5) Believe in analytics
I've been writing for years about how the Lakers have lagged behind the rest of the league in analytics. It's time for the Lakers to do something about that. Nearly half of NBA organizations have some analytics person in-house. The Lakers need to find the smartest minds who can write an algorithm and notice trends that no one else sees.
Why is this so important? The Lakers are about to enter an offseason with a large amount of cap space, and no obvious plan for how to use it. A list of the top free agents this offseason can be viewed here. Realistically, the Lakers don't have a shot at anyone in the Top-8. After that, every player on that list has significant questions.
Should the Lakers pay a high price for Lance Stephenson? Is Kyle Lowry worth an investment? These are difficult questions to answer. Using advanced computer analytics will give the Lakers more information and help them figure out what to do.
6) Hire the best scouts available
Investing a little in scouting can go a long way. During the 2011 NBA Lockout, the Lakers fired most of their scouts and it hurt their reputation around the league. But the Lakers are entering an era where they'll have to be creative in order to succeed.
While, I'm a big proponent of analytics, I also believe that it's equally necessary to have terrific scouts. The San Antonio Spurs have thrived by drafting great prospects that everyone else passed over. They've found players overseas that no one else noticed. The Lakers need to be finding these players too.
They should be offering generous contracts to some of the most respected and intelligent player evaluators out there.
7) Pay Steve Nash for one more year
Steve Nash is owed $9.7 million in the final year of his contract next season. There's been speculation that the Lakers could waive him, and spread his salary out over three seasons. But down the road, every little bit of cap space will be important for the Lakers. They're best off just dealing with the Nash contract for one more season, in an off-season where no high-priced quality free agents are available anyways.
8) Keep Xavier Henry
Some Laker fans want to keep Nick Young, but he can't defend. Others think Jodie Meeks should be re-signed, but his game has limitations. The one Laker I'd like to see return is Xavier Henry.
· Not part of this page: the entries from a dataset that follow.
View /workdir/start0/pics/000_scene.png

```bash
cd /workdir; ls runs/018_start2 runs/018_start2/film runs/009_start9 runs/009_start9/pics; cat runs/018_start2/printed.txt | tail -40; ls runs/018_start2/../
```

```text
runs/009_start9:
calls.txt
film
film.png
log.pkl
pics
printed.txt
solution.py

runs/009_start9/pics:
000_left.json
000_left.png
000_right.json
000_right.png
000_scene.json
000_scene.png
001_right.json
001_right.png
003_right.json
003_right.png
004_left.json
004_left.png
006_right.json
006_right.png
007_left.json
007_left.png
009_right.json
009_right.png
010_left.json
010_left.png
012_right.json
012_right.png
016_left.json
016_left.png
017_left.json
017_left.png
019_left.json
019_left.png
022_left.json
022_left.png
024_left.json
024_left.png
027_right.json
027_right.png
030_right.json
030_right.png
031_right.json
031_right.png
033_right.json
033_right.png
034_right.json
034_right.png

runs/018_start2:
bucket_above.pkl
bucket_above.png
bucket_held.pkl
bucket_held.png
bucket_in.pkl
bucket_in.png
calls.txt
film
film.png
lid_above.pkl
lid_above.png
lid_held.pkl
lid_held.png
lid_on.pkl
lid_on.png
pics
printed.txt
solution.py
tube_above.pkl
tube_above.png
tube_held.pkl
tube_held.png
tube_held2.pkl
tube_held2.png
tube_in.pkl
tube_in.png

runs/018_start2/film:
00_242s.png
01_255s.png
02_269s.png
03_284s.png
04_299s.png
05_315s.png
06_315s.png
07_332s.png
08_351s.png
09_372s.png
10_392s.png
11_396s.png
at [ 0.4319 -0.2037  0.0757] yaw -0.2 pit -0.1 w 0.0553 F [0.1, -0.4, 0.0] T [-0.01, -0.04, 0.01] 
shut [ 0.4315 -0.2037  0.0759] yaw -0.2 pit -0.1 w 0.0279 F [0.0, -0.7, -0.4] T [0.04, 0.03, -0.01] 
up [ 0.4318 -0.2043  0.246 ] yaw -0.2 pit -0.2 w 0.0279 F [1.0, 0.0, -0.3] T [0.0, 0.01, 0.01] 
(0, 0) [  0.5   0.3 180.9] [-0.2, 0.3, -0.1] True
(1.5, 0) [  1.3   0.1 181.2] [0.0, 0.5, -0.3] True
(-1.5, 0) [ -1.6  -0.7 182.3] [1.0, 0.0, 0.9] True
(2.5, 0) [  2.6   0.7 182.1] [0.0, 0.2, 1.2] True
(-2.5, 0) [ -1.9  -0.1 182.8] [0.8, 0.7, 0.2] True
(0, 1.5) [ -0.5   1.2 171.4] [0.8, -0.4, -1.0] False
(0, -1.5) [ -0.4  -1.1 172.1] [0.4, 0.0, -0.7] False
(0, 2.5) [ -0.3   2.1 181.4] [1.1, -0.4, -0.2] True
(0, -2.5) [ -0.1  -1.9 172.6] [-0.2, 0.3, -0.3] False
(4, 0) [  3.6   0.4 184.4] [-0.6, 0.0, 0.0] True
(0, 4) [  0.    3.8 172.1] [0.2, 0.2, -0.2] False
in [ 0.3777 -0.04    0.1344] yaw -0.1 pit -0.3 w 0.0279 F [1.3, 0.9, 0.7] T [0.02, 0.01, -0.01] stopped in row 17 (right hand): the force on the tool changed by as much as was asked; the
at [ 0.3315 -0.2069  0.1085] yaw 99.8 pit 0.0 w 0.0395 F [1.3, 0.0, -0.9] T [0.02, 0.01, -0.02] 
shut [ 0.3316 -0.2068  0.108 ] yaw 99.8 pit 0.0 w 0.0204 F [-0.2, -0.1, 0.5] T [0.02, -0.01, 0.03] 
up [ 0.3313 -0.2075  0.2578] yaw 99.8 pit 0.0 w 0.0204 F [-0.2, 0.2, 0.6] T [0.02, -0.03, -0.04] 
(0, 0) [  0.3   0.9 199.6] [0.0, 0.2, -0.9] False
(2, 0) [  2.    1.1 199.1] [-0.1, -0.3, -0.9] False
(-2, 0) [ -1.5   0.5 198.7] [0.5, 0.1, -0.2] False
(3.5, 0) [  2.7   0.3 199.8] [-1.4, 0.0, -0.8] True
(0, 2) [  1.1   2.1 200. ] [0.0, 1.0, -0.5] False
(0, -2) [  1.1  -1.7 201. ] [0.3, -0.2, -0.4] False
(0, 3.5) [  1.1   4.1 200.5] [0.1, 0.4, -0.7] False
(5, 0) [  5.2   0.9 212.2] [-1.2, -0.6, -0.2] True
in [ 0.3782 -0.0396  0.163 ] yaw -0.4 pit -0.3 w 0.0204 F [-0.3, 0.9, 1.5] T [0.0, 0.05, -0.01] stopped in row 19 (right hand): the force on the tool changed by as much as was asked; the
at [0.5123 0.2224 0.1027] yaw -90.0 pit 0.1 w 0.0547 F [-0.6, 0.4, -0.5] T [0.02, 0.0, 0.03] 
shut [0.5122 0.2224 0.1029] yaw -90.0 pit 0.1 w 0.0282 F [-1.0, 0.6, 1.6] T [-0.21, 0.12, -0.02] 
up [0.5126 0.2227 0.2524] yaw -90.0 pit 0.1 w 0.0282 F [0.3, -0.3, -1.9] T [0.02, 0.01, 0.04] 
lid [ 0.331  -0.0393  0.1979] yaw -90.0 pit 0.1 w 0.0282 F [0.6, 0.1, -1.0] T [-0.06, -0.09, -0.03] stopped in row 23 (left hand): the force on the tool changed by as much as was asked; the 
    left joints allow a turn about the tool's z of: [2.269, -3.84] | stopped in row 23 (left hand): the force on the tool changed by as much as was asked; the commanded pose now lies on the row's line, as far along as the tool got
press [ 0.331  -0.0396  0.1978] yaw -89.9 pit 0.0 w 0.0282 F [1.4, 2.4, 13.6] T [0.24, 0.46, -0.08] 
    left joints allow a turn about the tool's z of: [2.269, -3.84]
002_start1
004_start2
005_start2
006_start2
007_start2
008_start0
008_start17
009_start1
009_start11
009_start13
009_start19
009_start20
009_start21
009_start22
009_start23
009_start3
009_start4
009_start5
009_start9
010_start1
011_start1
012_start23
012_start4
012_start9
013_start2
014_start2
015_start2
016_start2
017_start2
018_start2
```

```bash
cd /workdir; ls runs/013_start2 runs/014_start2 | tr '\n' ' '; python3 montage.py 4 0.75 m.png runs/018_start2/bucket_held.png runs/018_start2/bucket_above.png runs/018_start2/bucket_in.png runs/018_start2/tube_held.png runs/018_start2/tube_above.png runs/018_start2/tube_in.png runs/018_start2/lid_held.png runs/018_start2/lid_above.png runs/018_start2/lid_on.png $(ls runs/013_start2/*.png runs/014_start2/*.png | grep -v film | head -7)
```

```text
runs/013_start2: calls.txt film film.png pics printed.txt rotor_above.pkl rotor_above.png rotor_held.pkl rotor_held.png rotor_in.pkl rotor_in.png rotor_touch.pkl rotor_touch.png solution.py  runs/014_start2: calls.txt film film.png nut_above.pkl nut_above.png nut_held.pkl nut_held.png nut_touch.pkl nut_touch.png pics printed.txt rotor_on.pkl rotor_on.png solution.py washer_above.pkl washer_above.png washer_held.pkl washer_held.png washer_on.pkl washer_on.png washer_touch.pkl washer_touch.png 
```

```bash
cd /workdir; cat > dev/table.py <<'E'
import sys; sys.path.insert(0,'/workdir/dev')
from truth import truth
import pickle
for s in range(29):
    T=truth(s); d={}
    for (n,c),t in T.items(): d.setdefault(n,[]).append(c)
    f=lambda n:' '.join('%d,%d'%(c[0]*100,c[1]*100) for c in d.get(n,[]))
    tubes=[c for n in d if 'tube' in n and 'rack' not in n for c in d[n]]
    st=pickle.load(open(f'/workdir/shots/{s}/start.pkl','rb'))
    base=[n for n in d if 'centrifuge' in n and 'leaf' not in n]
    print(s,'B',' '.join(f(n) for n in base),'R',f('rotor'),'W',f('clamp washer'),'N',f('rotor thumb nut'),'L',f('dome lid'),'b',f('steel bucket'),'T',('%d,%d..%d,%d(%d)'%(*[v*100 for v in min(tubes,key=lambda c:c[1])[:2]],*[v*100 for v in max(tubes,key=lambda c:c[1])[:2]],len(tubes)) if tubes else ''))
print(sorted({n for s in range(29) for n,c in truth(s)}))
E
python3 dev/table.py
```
It's true that Henry didn't have a great season, as he missed almost half the year with injuries. But Henry is the one Laker who seemed to have some upside. His ceiling is the highest of any current player on the roster. Because of his injuries, Henry will be lucky to make the minimum anywhere, so the Lakers may as well bring him back cheaply, and see if he can realize some of his potential.
9) Explore Kobe trade options
This may sound like heresy, but here's a legitimate question: What is more likely... Kobe Bryant returns to elite form at age 36 or Kobe Bryant's injuries continue to bother him and render him a less than effective player? The odds favor the latter.
In truth, there's probably not a decent trade out there for Kobe, so the Lakers may have to keep him. The Knicks and Phil Jackson would be interested, and Amare Stoudemire's expiring contract makes a deal possible. But the Knicks have virtually no draft picks or quality young players that would interest the Lakers. Charlotte might also be an interesting trade partner, as they have a Detroit Pistons draft pick to peddle and Michael Jordan could probably convince Kobe he's better off playing with Al Jefferson and Kemba Walker than in LA. But the Bobcats (soon-to-be Hornets) don't have the salaries to send back.
Regardless, there's always possibilities with three-team deals and other outside-the-box scenarios, so the Lakers should explore all options.